Clayesmore School officially joined the Inspired Learning Group on September 1, 2025. This is a significant change in the school's 130-year history.

== Iwerne camps ==

From the 1940s until the early 2000s, the school premises were hired during holidays by the Iwerne Trust for their evangelical Christian camps called the Iwerne camps, established by Scripture Union staff member E. J. H. "Bash" Nash. These holidays, aimed at boys from the top thirty British public schools, were highly influential on British evangelicalism, with attendees including theologian John Stott, bishops David Sheppard, Maurice Wood and Timothy Dudley-Smith, Archbishop Justin Welby and Alpha course founder Nicky Gumbel.

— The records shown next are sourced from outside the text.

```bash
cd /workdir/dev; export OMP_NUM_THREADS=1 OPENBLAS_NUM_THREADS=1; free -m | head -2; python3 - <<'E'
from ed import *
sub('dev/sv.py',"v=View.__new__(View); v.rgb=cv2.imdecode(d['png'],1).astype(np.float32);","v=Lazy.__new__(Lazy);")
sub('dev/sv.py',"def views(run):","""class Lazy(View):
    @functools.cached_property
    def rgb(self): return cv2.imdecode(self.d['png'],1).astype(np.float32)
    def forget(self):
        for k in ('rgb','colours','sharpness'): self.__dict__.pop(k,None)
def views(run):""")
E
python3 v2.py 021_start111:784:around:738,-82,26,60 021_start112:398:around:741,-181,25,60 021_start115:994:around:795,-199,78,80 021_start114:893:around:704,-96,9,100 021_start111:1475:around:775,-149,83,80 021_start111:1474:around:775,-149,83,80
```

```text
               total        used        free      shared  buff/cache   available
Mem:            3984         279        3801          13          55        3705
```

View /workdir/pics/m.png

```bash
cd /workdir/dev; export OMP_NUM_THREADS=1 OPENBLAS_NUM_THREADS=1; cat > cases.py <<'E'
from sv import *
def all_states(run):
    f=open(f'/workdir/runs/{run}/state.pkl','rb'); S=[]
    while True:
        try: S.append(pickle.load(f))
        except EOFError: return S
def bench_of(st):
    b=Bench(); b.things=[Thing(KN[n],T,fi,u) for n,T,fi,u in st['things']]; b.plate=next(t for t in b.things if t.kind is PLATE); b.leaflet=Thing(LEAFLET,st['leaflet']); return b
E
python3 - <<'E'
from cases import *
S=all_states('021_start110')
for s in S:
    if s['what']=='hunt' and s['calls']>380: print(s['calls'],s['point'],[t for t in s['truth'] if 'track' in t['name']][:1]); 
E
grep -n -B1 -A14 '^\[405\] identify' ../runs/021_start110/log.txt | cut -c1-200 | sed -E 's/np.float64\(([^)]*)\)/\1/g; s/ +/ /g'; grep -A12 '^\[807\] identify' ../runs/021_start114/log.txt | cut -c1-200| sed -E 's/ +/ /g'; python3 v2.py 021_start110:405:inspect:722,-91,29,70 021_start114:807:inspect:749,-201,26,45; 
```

While the school served as the venue, the camps were independently organized. The camps later became the subject of media scrutiny due to the abuse carried out by camp leader John Smyth; independent reviews identified that while Smyth recruited victims at the camps, the physical abuse primarily occurred at his private residence in Winchester.

== Sports ==
Clayesmore has a purpose built sports centre on its grounds, including a swimming pool, as well as many other sports facilities. These include a full size astro pitch for hockey, tennis courts and cricket pitches (during the summer months), several rugby pitches, and athletics facilities.

== Heads ==
Former heads include:
- Alexander Devine, 1896–1930
- Aubrey de Sélincourt, 1931–1935
- Evelyn Mansfield King, 1935–1945

== Notable alumni ==

Former pupils (Old Clayesmorians or OCs) include:
- Anthony Allen, England rugby union player
- Edward Ardizzone, artist, writer and illustrator
- Martin Bott, geologist
- John Brooke-Little, officer of arms and heraldry expert
- Sir Marcus Cheke, diplomat
- John Craxton, painter
- Robyn Denny, artist
- George Devine, theatre manager
- Glynn Edwards, actor
- Brian Epstein, manager of The Beatles
- Nicole Faraday, actress
- Eric Fernihough, former holder of the motorcycle world speed record
- Nicholas C. Handy, theoretical chemist
- Tony Hart, artist and creator of Morph
- Graham Hayes, commando
- Stephen Joseph, pioneer of Theatre in the Round
- Lewis McManus, Hampshire and Northamptonshire cricketer
- Sir Howard Panter, theatre impresario
- John Plamenatz, political philosopher
- Julian Rathbone, novelist
- Jeremy Rogers, designer and builder of racing yachts such as Contessa 26 and Contessa 32
- Mike Scott, television presenter
- Hugh Stewart, film editor
- Sir Rodney Sweetnam, President of the Royal College of Surgeons 1995–98
- David Walser, Archdeacon of Ely

==Notable former masters==
- Geoff Keating (1937–2026), founder member of The Master Singers

== In popular culture ==
The main house was used as a filming location for the Only Fools and Horses episode, A Touch of Glass (1982).